Kießlings Phantomtor:"Das darf ja nicht gelten, so ein Spiel"

Ein Fall fürs Sportgericht also. Hoffenheim ist bereits beim Deutschen Fußball-Bund (DFB) vorstellig geworden, zwecks Protest. "Skandalös" sei das alles, polterte TSG-Sportdirektor Alexander Rosen am Freitagabend vor den Kameras, auf der Tribüne pfiffen die Fans. Der Deutsche Fußball-Bund (DFB) teilte am Samstagmittag mit, man werde in den kommenden Tagen alle Beteiligten anhören, das Verfahren werde vermutlich nicht in der kommenden Woche beginnen, sagte DFL-Geschäftsführer Andreas Rettig. Wenn es kein Wiederholungsspiel gebe, sagte Hoffenheims Trainer Markus Gisdol, "würde ja niemand die Fußballwelt verstehen. Das darf ja nicht gelten, so ein Spiel."

Ob das Spiel tatsächlich wiederholt wird, ist allerdings völlig ungewiss. Zwar hat der DFB 1994 die vieldiskutierte Partie zwischen Bayern München und dem 1. FC Nürnberg erneut austragen lassen, Thomas Helmer hatte den Ball am Tor vorbeigestochert, die Schiedsrichter dennoch auf Tor entschieden. Doch die Entscheidung führte zu schweren Verwerfungen zwischen dem DFB und dem Weltverband Fifa.

Letzterer dachte darüber nach, deutsche Mannschaften international zu sperren. Immerhin hatte der DFB damals eine Tatsachenentscheidung revidiert, ein Tabubruch für die Regelhüter. Nun droht ein ähnliches Szenario, in Brychs Fall handelt es sich ebenfalls um ein Tatsachenurteil. "Das ist ein hochbrisantes Thema", sagte der ehemalige Fifa-Schiedsrichter Bernd Heynemann am Samstag.

Der DFB äußerte sich entsprechend defensiv: Man werde sich mit der Fifa abstimmen, "um die verbindlichen Vorgaben des Weltverbandes bei der Entscheidungsfindung zu berücksichtigen". Rainer Koch, im DFB-Vorstand verantwortlich für Rechtsfragen, klang nicht gerade so, als verspüre er große Lust auf eine Neuansetzung: "Der reflexartige Ruf nach einer Wiederholung des Spiels ist verständlich, aber wir wissen aus der Vergangenheit auch, wie sehr die FIFA die Tatsachenentscheidung eines Schiedsrichters schützt."

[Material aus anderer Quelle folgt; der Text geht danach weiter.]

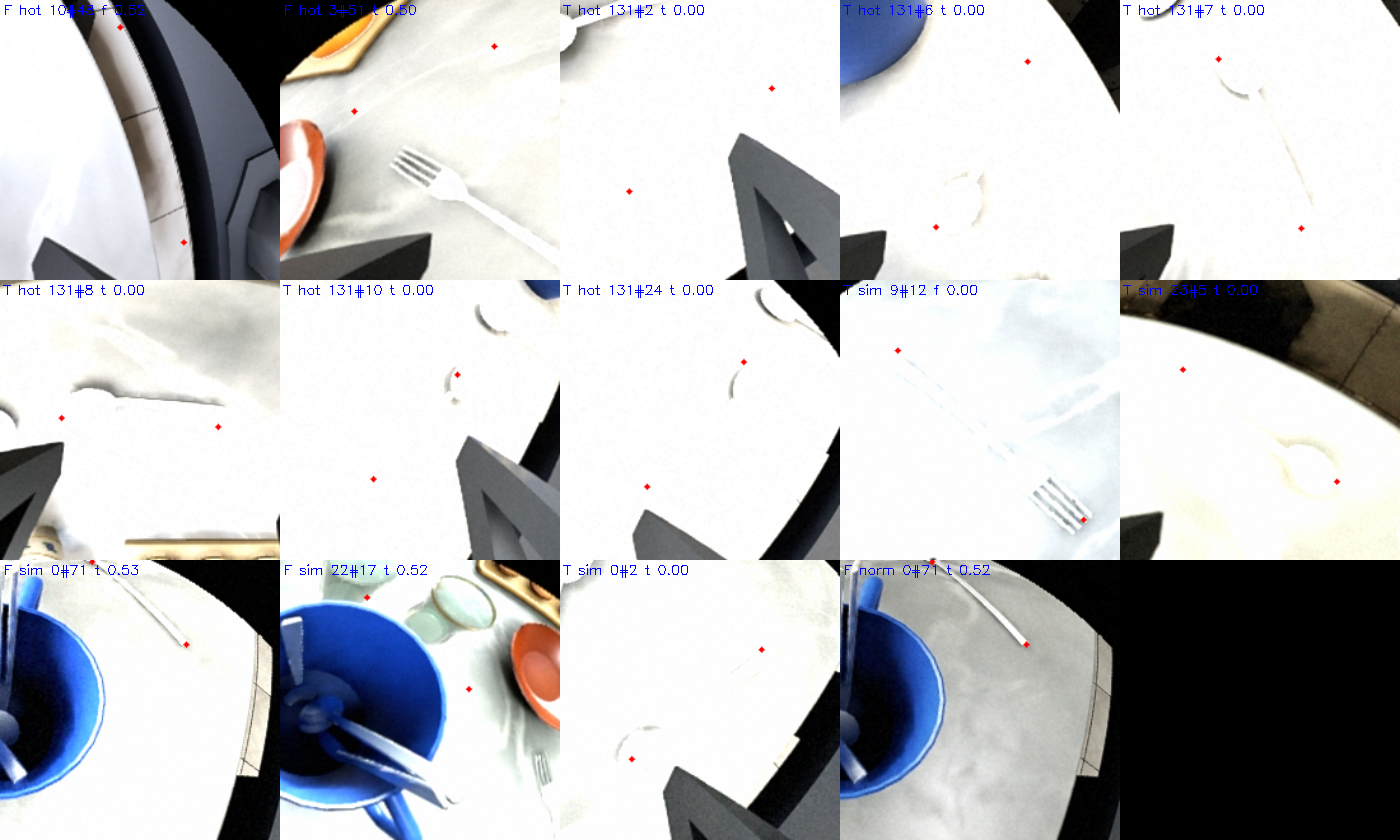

Auch das Regelwerk des DFB (mit einem Bild von Felix Brych auf dem Titel) dürfte den Hoffenheimern wenig Hoffnung machen. Im "Regel 1 - Das Spielfeld" heißt es: "Der Platzverein ist für die richtige Zeichnung des Spielfeldes sowie den ordnungsgemäßen Aufbau der Tore, ihre zuverlässige Befestigung und ihren unbeschädigten Zustand verantwortlich." Zwar hatte der Linienrichter das Tornetz vor Spielbeginn geprüft, das kleine Loch allerdings nicht erspäht.

Die Reaktionen am Morgen danach fielen unterschiedlich aus. Zunächst meldete sich Kießling noch einmal, auf seiner Facebook-Seite: "Ich kann die Reaktionen von vielen von Euch hundertprozentig verstehen und bin selbst ganz aufgewühlt", schreibt Kießling, "nach den Wiederholungen im Fernsehen sehe ich es eindeutig so: es war kein reguläres Tor."

Markus Merk, ehemaliger Weltschiedsrichter, befand: "Man kann keinem der Beteiligten einen Vorwurf machen, weder dem Schiedsrichter noch Stefan Kießling. Es ist eine absolut unglückliche Situation." Derartige Vorfälle, so Merk, könne man nur mithilfe technischer Mittel lösen. Heynemann tadelte dagegen Brychs Leistung: "Man muss sehen, dass der Ball neben dem Pfosten landet", sagte Heynemann, Brych hätte also energischer beim Torschützen nachhaken müssen. Thomas Helmer, zuständig für das Phantomtor im April 1994, assistierte: "Das ist nicht nur der Fehler des Spielers, sondern auch der Fehler des Schiedsrichters. Es geht um Sekunden, und du weißt als Schütze selbst nicht so genau, ob er drin war."

Ziemlich sicher ist mittlerweile: Als ewiger Phantomtor-Experte hat Thomas Helmer seit gestern Abend einen Nachfolger.